Belo Monte queima madeira legal e aquece mercado ilegal

Enquanto desperdiça as árvores que derrubou, a usina compra madeira irregular, esquentando o mercado criminoso que invade terras indígenas

Por Ana Aranha, de Altamira (Pará).

Deslizando pelas águas do rio Xingu, no Pará, entre praias de areia branca e árvores de quatro andares, o contraste é intenso quando o barco se aproxima de uma ilha envolta em fumaça. O chão, coberto por uma fina camada de pó branco, ainda está quente. Não há uma árvore em pé. Só se vê toras transformadas em carvão e pilhas de galhos secos. O vento atiça as brasas ainda acesas. No centro da ilha, cercado pelas marcas do fogo, encontramos um jacaré morto.

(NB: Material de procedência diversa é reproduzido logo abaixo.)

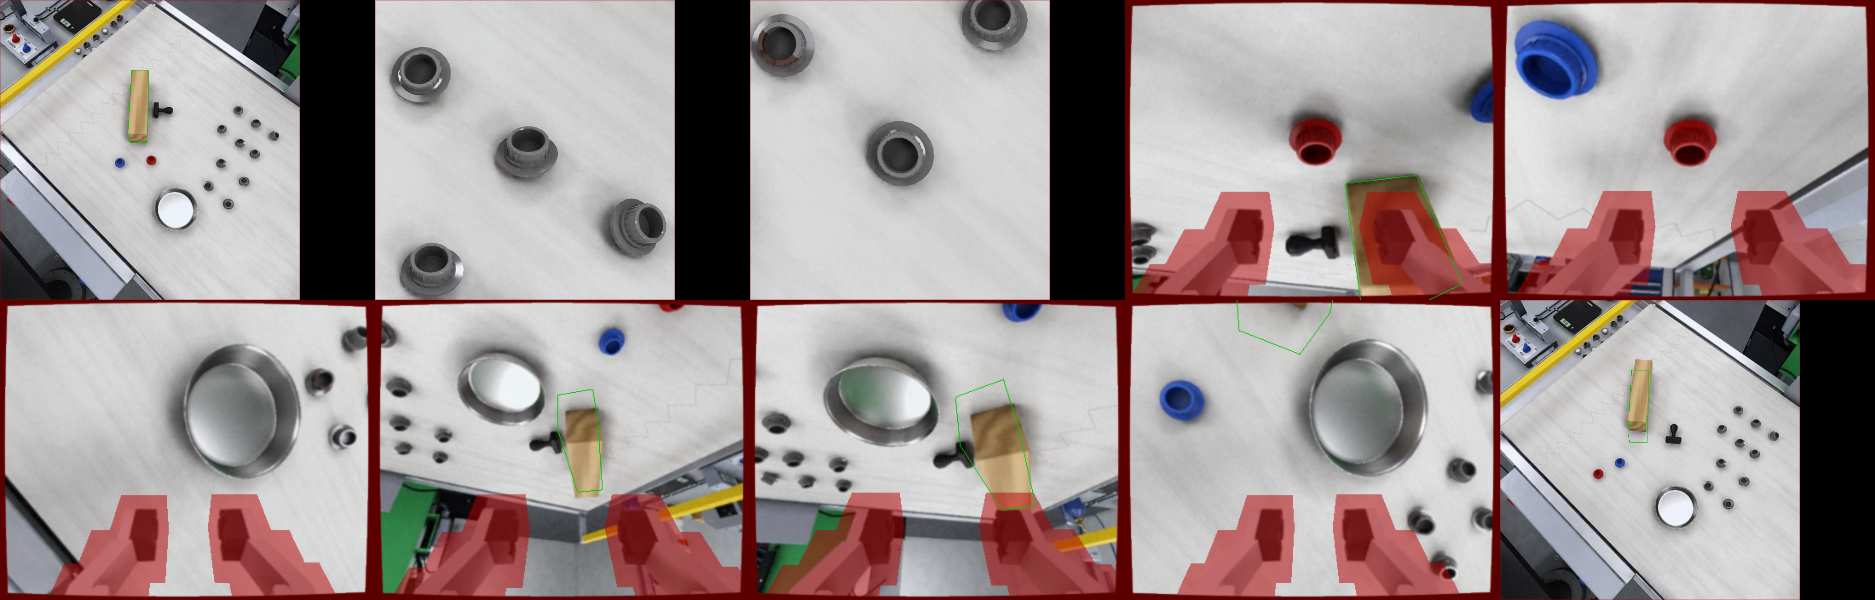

O incêndio não foi acidental, logo chegam funcionários uniformizados munidos de combustível e tochas. Eles espalham as chamas sobre as pilhas de vegetação seca. No uniforme cor-de-laranja, lê-se: Belo Monte (leia nota no fim da reportagem). Eles são funcionários de uma terceirizada da Norte Energia, empresa responsável pela usina de Belo Monte, para limpar a área que vai virar lago. A hidrelétrica tem autorização para desmatar até 43 mil hectares, parte deles dentro de Áreas de Proteção Permanente.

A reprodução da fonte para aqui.